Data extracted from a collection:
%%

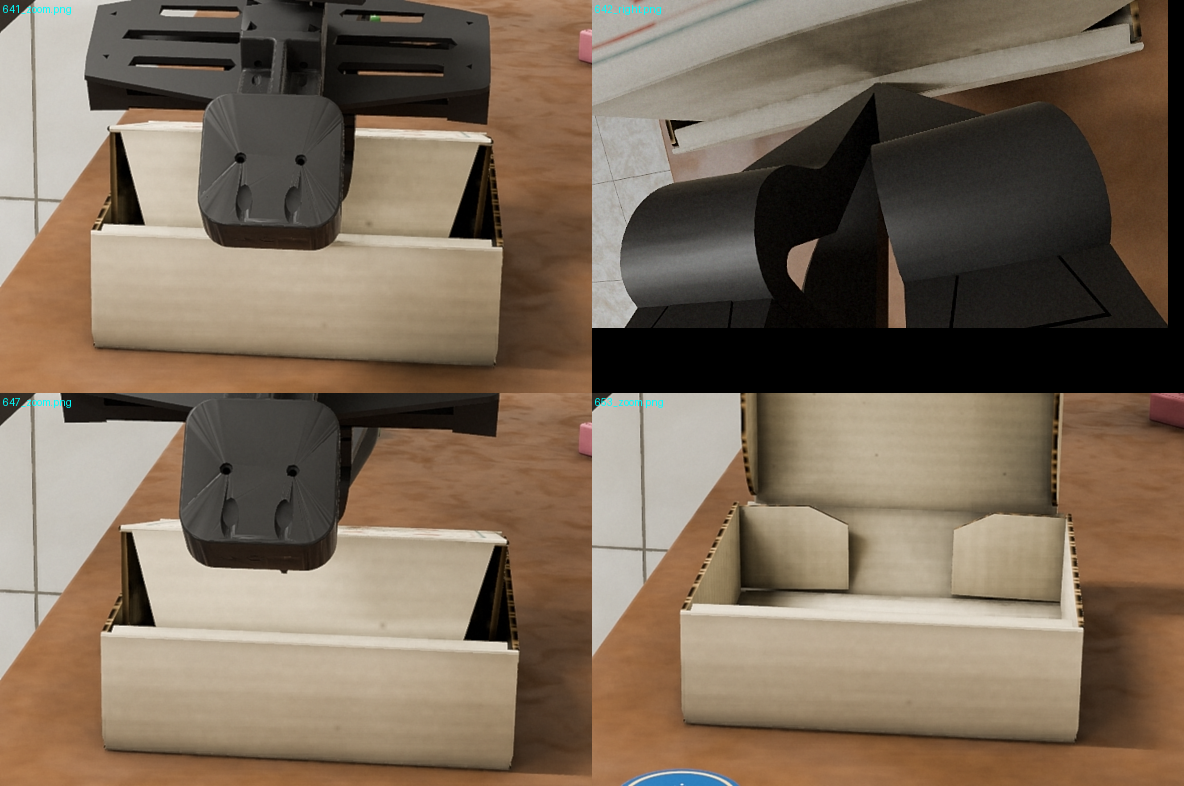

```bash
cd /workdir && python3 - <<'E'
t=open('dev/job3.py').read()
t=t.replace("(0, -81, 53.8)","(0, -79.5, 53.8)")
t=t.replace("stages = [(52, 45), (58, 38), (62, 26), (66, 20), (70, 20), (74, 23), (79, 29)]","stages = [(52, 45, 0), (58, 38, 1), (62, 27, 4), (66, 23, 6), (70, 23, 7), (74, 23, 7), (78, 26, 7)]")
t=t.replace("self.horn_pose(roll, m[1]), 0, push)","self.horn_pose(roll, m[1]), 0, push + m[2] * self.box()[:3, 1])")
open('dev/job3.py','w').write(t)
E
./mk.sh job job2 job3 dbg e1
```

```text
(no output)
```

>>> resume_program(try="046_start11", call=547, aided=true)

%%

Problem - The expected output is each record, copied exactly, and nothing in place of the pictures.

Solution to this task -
```bash
cd /workdir && python3 - <<'E'
t=open('dev/job3.py').read()
t=t.replace("(0, -81, 53.8)","(0, -79.5, 53.8)")
t=t.replace("stages = [(52, 45), (58, 38), (62, 26), (66, 20), (70, 20), (74, 23), (79, 29)]","stages = [(52, 45, 0), (58, 38, 1), (62, 27, 4), (66, 23, 6), (70, 23, 7), (74, 23, 7), (78, 26, 7)]")
t=t.replace("self.horn_pose(roll, m[1]), 0, push)","self.horn_pose(roll, m[1]), 0, push + m[2] * self.box()[:3, 1])")
open('dev/job3.py','w').write(t)
E
./mk.sh job job2 job3 dbg e1
```

```text
(no output)
```

>>> resume_program(try="046_start11", call=547, aided=true)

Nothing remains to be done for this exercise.